C’est pour toutes ces raisons que, en dehors de toutes considérations polémiques et pour éviter tout imbroglio juridique et tout blocage de la commission de la carte pendant de nombreux mois, l’USJ-CFDT et le SNJ-CGT ont, après consultation des pouvoirs publics et des juristes de nos deux organisations et en accord avec le président de la commission de la carte qui a, lui aussi, considéré qu’il n’y avait pas d’autre solution, décidé de signer un protocole d’accord préélectoral pour l’organisation du second tour de scrutin le 18 juillet 2003.

Telle est la vérité des faits.

Tout le reste n’est que polémique, dont nous regrettons qu’elle contribue, bien plus que l’organisation d’un second tour, à affaiblir la commission de la carte et le mouvement syndical chez les journalistes professionnels.

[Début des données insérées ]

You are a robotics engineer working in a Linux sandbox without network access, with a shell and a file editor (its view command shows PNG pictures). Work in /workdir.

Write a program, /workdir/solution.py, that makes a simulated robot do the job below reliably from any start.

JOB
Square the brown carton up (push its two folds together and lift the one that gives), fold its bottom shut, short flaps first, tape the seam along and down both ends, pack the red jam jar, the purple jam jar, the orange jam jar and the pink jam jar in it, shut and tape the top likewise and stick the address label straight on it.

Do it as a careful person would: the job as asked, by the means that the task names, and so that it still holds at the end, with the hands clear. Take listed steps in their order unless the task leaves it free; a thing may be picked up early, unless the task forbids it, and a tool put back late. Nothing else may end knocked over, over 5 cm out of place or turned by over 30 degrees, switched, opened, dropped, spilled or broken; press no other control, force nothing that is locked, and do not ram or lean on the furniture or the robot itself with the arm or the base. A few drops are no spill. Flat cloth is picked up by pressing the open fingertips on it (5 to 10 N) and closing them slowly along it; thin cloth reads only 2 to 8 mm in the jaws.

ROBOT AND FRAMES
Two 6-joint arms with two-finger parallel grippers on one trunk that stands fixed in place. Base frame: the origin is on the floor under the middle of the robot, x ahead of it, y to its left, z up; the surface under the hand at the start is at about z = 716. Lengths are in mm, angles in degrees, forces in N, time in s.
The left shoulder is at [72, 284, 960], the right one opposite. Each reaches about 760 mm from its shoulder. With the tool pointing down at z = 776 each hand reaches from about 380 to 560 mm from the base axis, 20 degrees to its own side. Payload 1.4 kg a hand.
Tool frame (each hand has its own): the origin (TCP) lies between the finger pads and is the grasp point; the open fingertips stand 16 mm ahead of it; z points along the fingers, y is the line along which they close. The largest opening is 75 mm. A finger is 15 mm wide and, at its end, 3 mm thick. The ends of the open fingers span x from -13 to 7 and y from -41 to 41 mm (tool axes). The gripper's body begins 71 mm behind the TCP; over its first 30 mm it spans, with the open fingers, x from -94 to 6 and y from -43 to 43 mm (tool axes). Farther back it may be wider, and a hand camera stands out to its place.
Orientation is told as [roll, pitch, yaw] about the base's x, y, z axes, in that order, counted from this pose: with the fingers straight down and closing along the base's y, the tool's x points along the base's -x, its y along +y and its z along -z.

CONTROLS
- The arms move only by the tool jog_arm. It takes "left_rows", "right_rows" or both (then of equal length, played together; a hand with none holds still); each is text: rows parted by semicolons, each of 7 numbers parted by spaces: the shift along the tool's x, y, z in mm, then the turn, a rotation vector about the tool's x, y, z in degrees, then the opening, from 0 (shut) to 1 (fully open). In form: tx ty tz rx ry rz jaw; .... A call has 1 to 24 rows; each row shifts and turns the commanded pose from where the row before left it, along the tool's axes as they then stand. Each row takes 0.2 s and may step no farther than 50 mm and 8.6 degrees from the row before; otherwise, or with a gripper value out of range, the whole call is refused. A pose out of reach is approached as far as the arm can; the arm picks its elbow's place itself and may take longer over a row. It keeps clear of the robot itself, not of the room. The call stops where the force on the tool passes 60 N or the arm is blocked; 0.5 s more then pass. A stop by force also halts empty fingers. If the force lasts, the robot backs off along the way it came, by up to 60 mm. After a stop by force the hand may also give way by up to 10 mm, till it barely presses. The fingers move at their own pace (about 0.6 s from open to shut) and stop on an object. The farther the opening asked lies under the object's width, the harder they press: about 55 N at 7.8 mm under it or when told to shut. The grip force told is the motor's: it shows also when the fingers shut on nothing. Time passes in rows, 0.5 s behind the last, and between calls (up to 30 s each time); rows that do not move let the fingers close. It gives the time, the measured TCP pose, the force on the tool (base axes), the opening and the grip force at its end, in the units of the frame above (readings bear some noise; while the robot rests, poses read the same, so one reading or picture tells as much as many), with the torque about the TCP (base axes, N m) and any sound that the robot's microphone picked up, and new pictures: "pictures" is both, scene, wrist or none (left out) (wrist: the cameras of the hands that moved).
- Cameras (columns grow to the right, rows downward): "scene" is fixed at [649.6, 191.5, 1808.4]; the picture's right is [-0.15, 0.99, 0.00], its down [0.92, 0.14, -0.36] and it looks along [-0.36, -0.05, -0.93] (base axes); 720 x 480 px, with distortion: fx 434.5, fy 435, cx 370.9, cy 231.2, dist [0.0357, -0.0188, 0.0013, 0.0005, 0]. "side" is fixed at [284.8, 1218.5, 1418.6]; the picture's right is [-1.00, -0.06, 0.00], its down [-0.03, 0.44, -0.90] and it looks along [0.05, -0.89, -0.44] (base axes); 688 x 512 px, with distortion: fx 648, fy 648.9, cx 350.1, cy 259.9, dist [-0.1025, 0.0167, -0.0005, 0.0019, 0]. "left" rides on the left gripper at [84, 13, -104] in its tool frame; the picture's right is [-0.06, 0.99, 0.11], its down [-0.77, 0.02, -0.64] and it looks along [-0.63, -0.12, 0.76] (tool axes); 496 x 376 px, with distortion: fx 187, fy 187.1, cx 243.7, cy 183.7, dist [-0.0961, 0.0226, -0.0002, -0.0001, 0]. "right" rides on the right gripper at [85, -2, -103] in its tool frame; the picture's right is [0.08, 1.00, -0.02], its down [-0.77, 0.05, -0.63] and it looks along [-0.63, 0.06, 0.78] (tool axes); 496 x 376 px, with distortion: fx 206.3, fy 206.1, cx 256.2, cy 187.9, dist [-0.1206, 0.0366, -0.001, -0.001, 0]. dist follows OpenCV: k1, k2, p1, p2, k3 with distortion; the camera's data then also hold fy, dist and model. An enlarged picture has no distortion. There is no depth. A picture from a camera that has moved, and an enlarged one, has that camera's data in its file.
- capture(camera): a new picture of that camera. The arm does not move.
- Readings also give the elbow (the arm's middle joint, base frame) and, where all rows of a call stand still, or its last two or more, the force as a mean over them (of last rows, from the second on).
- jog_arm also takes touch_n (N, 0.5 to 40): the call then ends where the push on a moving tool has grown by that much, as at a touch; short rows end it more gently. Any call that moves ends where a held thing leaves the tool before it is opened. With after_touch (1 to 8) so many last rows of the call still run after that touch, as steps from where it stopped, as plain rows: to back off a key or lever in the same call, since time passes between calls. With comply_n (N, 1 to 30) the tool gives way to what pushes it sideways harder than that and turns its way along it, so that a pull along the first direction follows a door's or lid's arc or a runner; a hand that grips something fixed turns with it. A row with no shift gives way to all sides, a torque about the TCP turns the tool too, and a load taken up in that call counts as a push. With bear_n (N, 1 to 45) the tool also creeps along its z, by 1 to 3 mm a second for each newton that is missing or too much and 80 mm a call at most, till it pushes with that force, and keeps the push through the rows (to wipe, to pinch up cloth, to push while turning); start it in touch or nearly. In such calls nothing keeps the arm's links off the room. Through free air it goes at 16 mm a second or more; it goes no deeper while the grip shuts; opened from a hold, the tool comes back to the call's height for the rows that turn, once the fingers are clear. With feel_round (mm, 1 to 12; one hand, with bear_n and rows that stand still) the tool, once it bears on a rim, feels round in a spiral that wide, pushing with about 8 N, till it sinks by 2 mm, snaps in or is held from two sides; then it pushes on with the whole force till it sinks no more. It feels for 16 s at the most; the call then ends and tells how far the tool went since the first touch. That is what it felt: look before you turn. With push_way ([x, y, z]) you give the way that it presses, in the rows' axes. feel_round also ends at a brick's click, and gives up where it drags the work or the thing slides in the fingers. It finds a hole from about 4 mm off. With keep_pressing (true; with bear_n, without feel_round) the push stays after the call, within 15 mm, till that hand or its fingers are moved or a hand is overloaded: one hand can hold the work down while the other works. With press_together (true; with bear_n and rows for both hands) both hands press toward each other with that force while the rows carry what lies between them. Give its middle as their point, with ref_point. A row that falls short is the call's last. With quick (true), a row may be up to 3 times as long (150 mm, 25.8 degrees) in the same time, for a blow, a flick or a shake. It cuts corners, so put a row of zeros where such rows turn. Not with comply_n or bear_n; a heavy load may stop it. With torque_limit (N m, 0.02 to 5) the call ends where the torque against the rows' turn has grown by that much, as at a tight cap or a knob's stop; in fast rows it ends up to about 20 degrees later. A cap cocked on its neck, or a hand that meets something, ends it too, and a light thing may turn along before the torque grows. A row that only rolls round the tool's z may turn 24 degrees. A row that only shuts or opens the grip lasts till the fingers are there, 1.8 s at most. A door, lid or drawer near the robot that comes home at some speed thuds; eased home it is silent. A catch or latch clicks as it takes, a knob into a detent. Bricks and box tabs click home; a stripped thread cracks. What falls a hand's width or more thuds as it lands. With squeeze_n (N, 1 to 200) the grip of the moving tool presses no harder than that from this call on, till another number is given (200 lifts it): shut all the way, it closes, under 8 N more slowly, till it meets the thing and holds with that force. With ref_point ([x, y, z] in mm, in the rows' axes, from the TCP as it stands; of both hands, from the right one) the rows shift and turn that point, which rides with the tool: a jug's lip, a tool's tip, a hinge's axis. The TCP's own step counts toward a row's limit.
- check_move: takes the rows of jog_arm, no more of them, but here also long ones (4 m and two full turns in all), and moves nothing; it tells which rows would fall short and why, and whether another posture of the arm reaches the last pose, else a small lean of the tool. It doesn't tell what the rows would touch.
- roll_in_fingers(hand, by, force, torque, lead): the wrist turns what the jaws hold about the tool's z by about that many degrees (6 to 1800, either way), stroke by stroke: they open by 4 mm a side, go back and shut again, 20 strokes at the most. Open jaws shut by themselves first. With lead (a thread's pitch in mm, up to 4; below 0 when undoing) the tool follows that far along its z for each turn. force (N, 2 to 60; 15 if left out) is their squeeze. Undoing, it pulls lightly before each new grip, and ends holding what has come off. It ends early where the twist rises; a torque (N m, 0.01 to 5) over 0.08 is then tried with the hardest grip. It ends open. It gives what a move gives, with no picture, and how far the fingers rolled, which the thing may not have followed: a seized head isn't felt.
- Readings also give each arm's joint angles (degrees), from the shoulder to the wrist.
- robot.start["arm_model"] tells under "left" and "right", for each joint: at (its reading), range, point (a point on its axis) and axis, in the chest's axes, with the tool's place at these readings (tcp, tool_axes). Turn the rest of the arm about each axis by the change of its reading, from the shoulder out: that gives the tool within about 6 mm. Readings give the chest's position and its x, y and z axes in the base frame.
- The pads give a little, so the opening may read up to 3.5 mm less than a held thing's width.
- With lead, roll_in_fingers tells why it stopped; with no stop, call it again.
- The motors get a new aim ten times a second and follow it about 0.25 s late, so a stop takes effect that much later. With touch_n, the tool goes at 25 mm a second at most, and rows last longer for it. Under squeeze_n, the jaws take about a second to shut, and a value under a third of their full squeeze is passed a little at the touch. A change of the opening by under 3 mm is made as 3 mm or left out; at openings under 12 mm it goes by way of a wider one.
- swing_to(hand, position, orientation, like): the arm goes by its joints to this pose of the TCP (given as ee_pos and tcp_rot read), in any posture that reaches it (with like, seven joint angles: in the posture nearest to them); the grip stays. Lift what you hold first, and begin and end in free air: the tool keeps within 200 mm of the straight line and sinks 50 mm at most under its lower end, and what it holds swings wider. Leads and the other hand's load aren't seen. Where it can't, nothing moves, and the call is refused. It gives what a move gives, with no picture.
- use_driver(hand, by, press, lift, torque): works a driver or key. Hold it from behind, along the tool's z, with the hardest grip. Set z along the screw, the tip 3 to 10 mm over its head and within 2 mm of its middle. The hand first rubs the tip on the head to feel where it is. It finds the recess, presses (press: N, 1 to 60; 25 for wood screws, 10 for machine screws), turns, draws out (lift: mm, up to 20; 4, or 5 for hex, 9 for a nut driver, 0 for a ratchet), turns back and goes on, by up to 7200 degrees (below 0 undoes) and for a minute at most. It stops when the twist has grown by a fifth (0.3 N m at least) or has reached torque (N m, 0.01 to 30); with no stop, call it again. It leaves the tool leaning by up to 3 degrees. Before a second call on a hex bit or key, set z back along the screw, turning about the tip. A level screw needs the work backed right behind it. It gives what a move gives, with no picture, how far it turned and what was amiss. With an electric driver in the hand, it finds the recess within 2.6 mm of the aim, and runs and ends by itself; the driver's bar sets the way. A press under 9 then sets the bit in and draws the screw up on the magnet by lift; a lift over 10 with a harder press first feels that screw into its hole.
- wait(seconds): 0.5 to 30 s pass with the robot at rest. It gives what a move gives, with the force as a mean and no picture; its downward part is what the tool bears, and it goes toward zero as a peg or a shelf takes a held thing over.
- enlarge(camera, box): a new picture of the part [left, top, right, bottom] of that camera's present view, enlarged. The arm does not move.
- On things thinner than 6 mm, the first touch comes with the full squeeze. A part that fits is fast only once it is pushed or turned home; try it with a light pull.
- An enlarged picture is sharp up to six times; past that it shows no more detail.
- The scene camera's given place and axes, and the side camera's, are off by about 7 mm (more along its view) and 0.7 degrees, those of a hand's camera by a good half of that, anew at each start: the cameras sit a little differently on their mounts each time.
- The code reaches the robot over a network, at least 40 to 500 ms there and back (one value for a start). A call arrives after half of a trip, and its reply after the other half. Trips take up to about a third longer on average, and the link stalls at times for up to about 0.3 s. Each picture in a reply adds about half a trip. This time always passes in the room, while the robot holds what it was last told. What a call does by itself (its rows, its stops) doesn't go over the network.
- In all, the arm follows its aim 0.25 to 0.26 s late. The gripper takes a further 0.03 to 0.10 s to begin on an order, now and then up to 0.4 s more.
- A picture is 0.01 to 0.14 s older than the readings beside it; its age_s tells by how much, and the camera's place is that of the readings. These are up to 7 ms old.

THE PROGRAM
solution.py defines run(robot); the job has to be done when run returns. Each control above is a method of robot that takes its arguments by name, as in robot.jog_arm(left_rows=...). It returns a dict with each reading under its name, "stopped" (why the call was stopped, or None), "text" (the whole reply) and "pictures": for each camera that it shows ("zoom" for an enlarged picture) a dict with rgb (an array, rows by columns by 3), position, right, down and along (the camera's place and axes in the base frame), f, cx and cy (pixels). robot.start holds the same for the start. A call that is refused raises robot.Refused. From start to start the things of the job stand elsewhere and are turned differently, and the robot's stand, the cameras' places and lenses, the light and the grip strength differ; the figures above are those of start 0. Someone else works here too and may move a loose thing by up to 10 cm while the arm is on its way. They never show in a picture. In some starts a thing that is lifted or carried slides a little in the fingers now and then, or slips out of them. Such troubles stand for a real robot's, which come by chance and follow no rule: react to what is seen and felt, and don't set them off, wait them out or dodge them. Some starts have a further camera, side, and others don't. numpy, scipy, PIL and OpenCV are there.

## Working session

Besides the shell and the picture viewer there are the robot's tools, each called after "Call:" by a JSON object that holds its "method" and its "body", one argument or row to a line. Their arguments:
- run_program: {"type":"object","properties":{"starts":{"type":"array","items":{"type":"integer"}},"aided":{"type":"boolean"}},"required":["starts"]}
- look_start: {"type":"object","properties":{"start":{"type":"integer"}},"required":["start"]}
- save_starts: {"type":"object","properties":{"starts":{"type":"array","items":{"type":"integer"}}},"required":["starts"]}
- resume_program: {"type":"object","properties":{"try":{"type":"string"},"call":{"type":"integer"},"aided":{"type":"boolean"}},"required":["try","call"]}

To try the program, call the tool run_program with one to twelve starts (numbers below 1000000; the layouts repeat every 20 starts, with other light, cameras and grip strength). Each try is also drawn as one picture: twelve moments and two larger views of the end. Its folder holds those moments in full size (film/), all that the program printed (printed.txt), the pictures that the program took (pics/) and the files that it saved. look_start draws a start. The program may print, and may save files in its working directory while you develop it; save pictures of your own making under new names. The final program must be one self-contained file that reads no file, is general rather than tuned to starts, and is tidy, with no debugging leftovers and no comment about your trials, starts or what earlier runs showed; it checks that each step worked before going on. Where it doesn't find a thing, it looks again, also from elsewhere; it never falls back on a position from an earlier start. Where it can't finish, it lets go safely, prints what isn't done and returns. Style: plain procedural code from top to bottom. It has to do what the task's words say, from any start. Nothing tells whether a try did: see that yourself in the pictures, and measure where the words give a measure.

L’USJ-CFDT et le SNJ-CGT font confiance aux 16 161 journalistes qui avaient participé au premier tour de scrutin. Ils sauront renouveler leur geste civique lors du second tour de ces élections à la commission de la carte. L’USJ-CFDT et le SNJ-CGT appellent également l’ensemble des journalistes de toutes les formes de presse à voter massivement dès réception de leur matériel électoral. C’est ainsi que les journalistes professionnels manifesteront leur attachement et leur volonté de défendre la commission de la carte qui est un outil essentiel pour la défense de notre statut.

Pour l’USJ-CFDT
Alain Goguey, secrétaire général

Pour le SNJ-CGT
Michel Diard, secrétaire général

Paris, le 20 juin 2003

(1) Les élections à la commission de la carte sont les seules élections professionnelles ) nationales qui soient organisées à deux tours. S’agissant des élections prud’homales ou à la sécurité sociale, le législateur a fait le choix d’un scrutin à un tour pour éviter les lourdeurs inhérentes à l’organisation d’un second tour inévitable compte tenu des taux de participation enregistrés aujourd’hui. Cette disposition n’a pas été prévue pour les élections à la commission de la carte.

(2) La loi prévoit que le second tour a lieu dans un délai d’un mois qui suit les élections. C’est elle également qui fixe au 30 juin le terme du mandat des commissaires.